Pues, como suele pasar cuando te crees dueña del mundo, algo sale mal. Justo cuando iba a soplar las velas doradas, lo vi: una figura fuera de lugar en este espectáculo de lujo. Era el secretario de mi padre, ese tipo que parece sacado de un manual de oficina de los años 50, con su traje gris perfectamente planchado y su cara de palo. ¿Cómo había llegado hasta aquí? ¿Nadó desde la costa o llegó con la tarta en el dron?

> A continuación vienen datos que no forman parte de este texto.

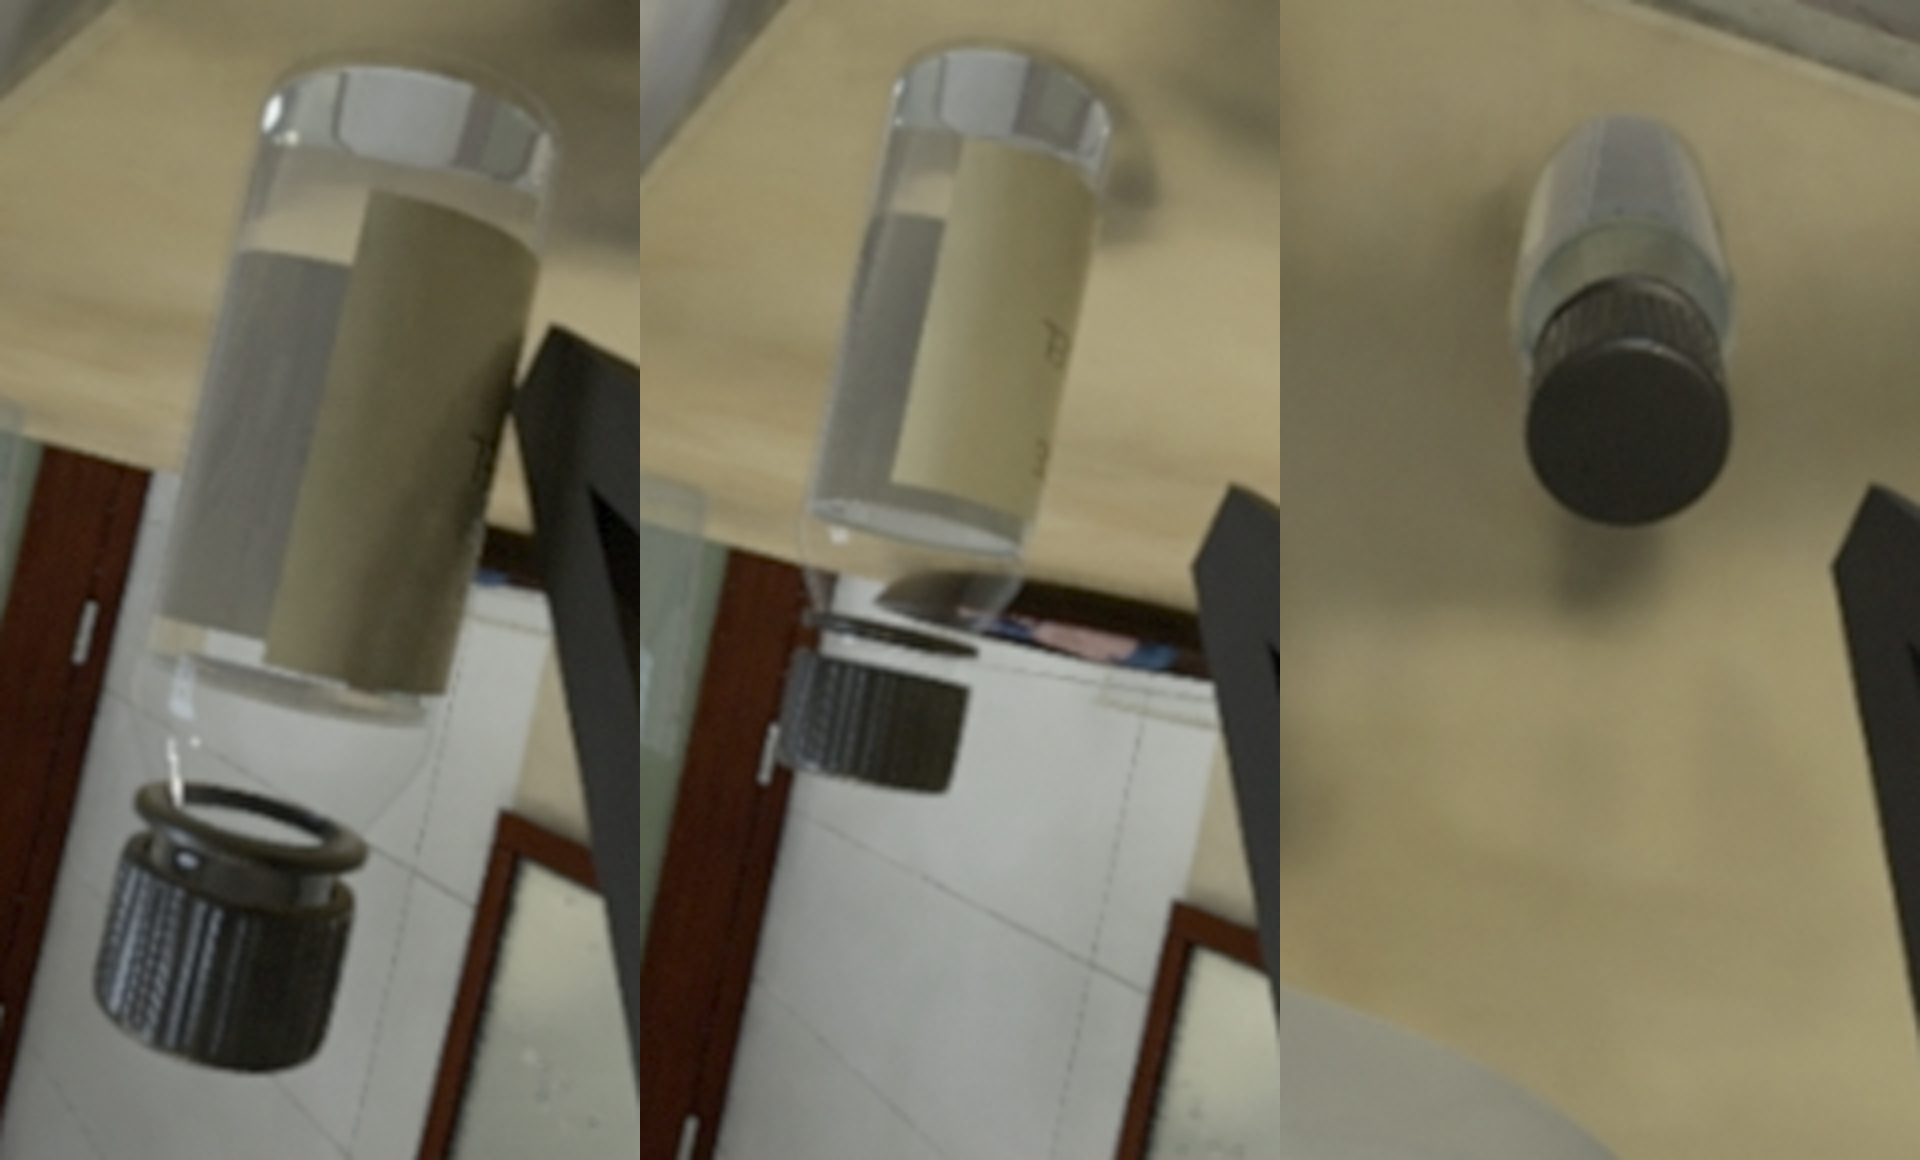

Al principio pensé que se trataba de una broma o que se había perdido buscando algún congreso de contabilidad, pero su cara me decía que la cosa era seria. Mientras mis amigas cuchicheaban y mi novio se acercaba con esa expresión de “¿y este quién es?”, el secretario me miró fijamente, con su eterna cara de “esto es importante, señorita”.

—Señorita Vicky —dijo con ese tono que podría secar hasta una piña colada—, necesito hablar con usted. Es urgente.

—¿Urgente? —respondí con una mezcla de incredulidad y fastidio—. ¿No puedes esperar? Estoy un poquito ocupada aquí.

Puse mi mejor cara de felicidad, me incliné ligeramente para las fotos, soplé las velas y, sin prestar mucha atención al hombre, empecé a recibir las felicitaciones. El secretario no se inmutó. Creo que en su vida jamás ha entendido el concepto de diversión. Continuó, mirando de reojo la escena como si fuera testigo de algún ritual pagano.

—Es sobre su padre. Necesita regresar a Madrid inmediatamente —dijo, elevando la voz lo justo para que pudiera escucharlo.

Y ahí, en medio de todo el glamour y la frivolidad, sentí cómo se me encogía el estómago. Las luces, la música y la alegría repentina se desvanecieron. Mi padre siempre había sido la figura indestructible en mi vida y no podía imaginar que algo grave le pudiera pasar. Más bien pensé que había inventado todo esto para fastidiarme.

—¿Qué ha pasado? —pregunté, ahora con un tono que revelaba mi creciente preocupación.

El secretario bajó la voz y se acercó, como si me fuera a revelar un secreto de Estado.

—Su padre ha tenido un problema serio de salud. Necesita hacerse cargo de la situación.

¿“Hacerse cargo”? ¿Yo? Si lo único que he cargado en mi vida es un bolso de marca. Todo esto me sonaba surrealista, como si alguien hubiera cambiado el guion de mi vida sin avisarme. Mis problemas solían ser del tipo "el vestido no llegó a tiempo" o "el cóctel no está suficientemente frío", no este tipo de drama familiar.

—No entiendo por qué tengo que ir yo —dije, cruzándome de brazos como una niña mimada, porque aún no entendía la gravedad de la situación—. ¿No hay alguien más que pueda arreglar esto?

El secretario me miró como si acabara de sugerir que voláramos a la luna en patinete.